Chapter Nine

Nine

The hours following Sonia’s text had been unsettling and difficult.

Nikki had closed up work and gone home for a quick bite and some time at the punching bag, her mind replaying the moment in the restaurant when her fury had taken control.

The little girl’s disconsolate wailing had given excruciating insight into who the dead woman had been to her.

Nikki had some sense of Claire now—the animated kindness of that shy smile.

She could picture her rushing in to comfort the girl.

But Nikki hadn’t helped anyone. Instead, she’d shouted at Fiona Lake for fuck’s sake to do her job properly.

Shame washed through her in hot, uncomfortable surges.

She’d never lost control so completely in a professional setting.
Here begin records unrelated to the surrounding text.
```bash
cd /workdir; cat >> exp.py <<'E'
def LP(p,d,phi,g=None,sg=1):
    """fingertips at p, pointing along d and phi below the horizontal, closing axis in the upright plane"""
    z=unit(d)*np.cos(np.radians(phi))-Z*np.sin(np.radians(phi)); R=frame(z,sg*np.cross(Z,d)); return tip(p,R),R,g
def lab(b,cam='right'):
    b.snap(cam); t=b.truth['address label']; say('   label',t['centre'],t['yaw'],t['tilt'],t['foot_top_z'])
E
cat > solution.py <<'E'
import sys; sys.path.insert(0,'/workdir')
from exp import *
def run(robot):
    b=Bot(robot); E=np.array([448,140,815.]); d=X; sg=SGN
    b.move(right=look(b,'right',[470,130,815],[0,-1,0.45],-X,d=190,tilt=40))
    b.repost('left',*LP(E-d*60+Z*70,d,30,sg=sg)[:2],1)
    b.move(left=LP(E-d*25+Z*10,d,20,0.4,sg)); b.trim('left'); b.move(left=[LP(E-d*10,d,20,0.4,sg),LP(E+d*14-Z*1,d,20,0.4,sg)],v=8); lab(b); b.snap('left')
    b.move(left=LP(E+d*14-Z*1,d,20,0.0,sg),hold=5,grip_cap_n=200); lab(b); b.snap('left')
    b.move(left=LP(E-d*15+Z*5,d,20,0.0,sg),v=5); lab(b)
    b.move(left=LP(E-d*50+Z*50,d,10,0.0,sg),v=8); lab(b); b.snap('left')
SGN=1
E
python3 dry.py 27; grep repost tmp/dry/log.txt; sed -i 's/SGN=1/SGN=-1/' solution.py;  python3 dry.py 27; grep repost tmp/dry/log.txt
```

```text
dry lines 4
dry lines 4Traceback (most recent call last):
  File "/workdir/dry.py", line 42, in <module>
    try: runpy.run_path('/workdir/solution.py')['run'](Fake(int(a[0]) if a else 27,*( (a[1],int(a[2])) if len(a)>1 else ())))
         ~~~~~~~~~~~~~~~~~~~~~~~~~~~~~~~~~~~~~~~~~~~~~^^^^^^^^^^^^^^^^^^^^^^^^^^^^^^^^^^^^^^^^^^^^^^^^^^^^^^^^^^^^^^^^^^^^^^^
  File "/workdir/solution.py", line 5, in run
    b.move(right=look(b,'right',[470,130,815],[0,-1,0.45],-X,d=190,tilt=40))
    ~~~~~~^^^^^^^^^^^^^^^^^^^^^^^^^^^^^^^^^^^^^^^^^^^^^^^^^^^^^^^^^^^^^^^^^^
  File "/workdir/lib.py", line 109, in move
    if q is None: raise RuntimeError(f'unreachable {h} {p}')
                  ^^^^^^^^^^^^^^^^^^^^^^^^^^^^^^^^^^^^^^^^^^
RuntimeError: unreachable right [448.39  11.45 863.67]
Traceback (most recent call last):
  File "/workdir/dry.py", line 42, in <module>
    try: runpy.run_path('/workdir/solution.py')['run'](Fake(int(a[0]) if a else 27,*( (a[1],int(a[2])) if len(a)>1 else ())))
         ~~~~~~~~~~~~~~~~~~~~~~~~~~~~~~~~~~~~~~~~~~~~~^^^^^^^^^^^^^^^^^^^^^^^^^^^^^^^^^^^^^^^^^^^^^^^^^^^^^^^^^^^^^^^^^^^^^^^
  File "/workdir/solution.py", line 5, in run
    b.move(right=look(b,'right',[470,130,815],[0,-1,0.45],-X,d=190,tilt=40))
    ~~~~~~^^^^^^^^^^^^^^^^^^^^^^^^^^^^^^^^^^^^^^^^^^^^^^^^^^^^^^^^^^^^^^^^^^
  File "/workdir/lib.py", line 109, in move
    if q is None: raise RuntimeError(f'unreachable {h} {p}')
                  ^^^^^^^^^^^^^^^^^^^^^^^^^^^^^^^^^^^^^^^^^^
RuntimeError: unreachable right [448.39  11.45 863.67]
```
She knew better—should have been better!

Sonia had warned her that the credibility of Phoenix Seven hung by a thread, and what had Nikki done?

Only pulled out the biggest, gnarliest knife she could find, and slashed the line.

She’d squandered the only currency she carried: respect.

Angelo’s words echoed in her thoughts: This isn’t like last time.

You don’t get to pretend to be a detective.

As she approached the studio doors, a dark figure in an overcoat peeled away from the shadows and stalked towards her.

Nikki tensed.

She seemed to know that posture, the boxer’s frame filling the coat: the angular lines, the surety of his stride.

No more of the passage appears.